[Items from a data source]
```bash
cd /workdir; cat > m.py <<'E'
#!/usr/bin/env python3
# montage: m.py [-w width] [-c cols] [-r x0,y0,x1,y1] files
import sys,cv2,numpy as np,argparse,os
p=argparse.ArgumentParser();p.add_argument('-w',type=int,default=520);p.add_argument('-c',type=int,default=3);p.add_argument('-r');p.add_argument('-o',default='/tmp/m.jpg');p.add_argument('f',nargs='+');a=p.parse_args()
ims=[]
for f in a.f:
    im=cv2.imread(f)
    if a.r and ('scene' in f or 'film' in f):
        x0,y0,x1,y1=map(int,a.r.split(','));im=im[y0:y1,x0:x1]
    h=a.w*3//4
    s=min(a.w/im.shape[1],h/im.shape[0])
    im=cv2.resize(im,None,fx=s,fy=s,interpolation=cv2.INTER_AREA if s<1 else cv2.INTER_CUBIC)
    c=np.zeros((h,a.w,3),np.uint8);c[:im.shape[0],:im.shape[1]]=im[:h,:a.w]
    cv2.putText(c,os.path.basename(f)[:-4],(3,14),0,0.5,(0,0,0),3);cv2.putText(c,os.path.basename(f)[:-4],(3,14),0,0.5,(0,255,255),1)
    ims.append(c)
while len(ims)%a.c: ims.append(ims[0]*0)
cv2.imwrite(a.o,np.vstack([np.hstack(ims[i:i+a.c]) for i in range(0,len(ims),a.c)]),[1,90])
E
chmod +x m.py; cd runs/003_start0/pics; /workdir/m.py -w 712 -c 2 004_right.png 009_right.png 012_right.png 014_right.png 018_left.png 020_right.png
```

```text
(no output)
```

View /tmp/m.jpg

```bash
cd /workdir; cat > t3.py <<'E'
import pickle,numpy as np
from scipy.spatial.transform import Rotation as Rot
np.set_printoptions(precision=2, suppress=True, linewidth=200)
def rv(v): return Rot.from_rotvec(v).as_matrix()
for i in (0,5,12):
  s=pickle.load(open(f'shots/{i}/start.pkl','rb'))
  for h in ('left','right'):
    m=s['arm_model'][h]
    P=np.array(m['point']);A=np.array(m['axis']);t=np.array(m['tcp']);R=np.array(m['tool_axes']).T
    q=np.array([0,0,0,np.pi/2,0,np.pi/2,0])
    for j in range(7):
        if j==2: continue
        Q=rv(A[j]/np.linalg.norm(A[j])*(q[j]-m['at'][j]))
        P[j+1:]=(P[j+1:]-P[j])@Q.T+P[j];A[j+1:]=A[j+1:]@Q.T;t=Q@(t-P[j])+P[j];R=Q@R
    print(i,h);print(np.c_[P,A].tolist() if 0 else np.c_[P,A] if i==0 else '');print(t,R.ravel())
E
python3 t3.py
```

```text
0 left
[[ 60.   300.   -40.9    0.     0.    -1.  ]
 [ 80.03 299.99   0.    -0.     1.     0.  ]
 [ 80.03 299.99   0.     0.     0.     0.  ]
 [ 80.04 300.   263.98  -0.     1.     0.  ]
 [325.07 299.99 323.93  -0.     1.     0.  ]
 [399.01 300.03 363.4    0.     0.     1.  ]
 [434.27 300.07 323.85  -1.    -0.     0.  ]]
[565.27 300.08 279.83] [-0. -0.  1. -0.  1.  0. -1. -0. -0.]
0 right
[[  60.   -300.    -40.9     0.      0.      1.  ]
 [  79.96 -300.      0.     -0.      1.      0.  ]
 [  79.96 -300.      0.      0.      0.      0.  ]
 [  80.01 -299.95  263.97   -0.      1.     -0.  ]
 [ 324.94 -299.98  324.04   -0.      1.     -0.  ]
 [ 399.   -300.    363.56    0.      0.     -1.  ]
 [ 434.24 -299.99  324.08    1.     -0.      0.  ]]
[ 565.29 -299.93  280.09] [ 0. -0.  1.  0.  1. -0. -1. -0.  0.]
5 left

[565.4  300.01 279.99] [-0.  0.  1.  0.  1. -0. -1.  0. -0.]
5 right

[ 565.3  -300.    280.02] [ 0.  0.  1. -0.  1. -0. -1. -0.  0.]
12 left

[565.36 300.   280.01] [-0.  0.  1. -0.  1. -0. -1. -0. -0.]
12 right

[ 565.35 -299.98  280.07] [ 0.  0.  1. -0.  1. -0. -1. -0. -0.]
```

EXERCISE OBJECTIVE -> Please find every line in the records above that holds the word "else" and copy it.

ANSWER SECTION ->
    im=cv2.resize(im,None,fx=s,fy=s,interpolation=cv2.INTER_AREA if s<1 else cv2.INTER_CUBIC)
    print(i,h);print(np.c_[P,A].tolist() if 0 else np.c_[P,A] if i==0 else '');print(t,R.ravel())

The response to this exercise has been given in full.